KIDZ’s main strengths lie in its innovative vision: a deep dataset for AI tutoring, partnerships with large tech players, early moves into blockchain‑based credentials, and a differentiated approach that blends edtech with elements of fintech and Web3. Historically, it has demonstrated an ability to attract external capital and to generate strong margins in isolated periods when the model clicks. These elements provide a foundation for potential differentiation if the company can stabilize and execute.

! Risks

The risks are substantial.
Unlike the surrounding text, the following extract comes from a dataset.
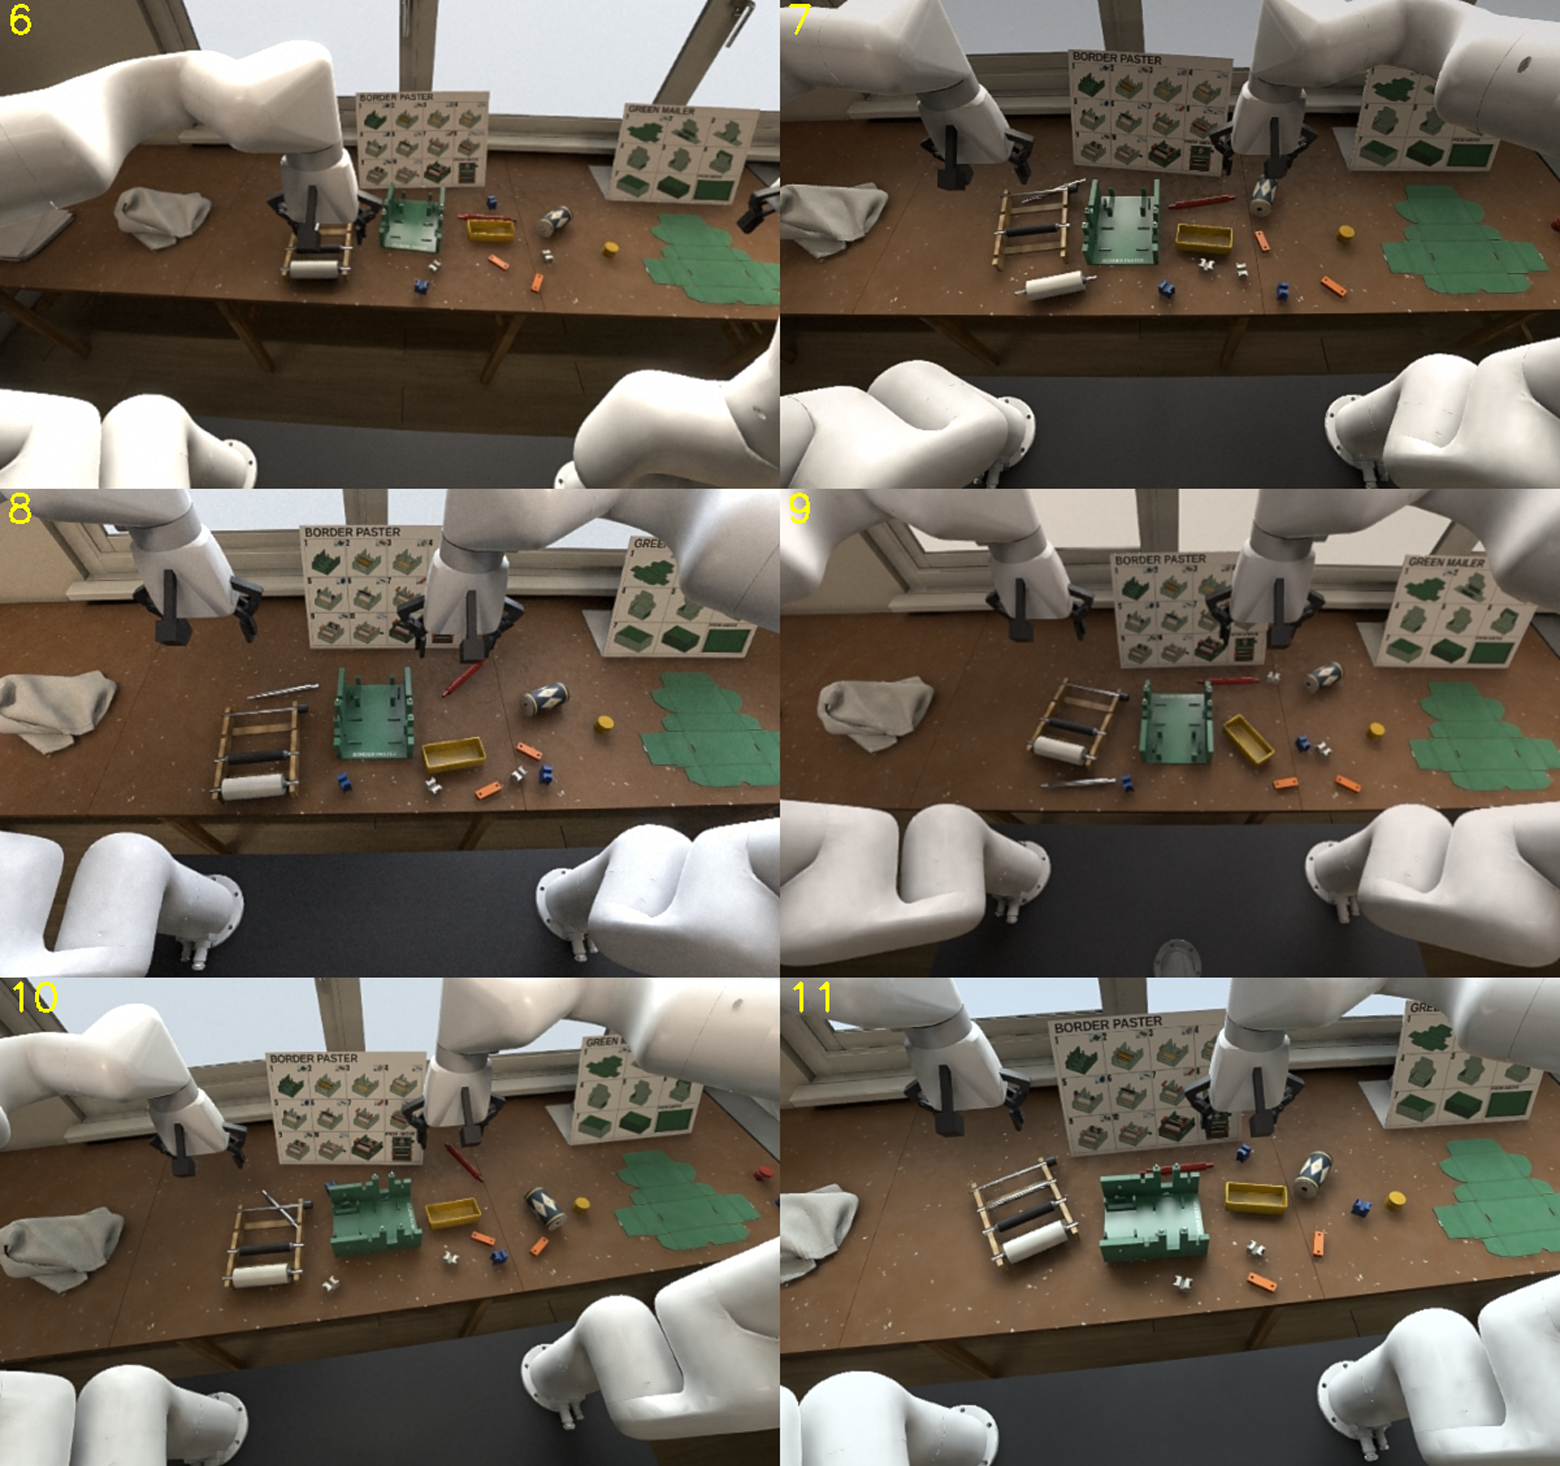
Revenue is intermittent and currently absent, profitability is poor, and cash flows are heavily negative. The balance sheet shows no cash, high short‑term obligations, and negative equity, which together raise serious questions about ongoing viability. Competition in edtech is fierce, while the company’s heavy reliance on digital assets and an unconventional treasury strategy adds exposure to crypto market swings and regulatory uncertainty. Execution risk across technology, operations, and finance is very high.

Outlook

The forward picture is highly uncertain and skewed toward execution and solvency risk. On one side, KIDZ has an ambitious pipeline of AI, blockchain, and robotics initiatives that, if brought to market and adopted, could reposition the company as a differentiated player in K‑12 education. On the other, its current financial trajectory—no revenue, negative cash flow, and a strained balance sheet—suggests that turning this vision into a stable, cash‑generating business will be challenging. Any future path will likely hinge on successful product launches, strong user adoption, and access to additional funding, all amid a volatile competitive and regulatory landscape.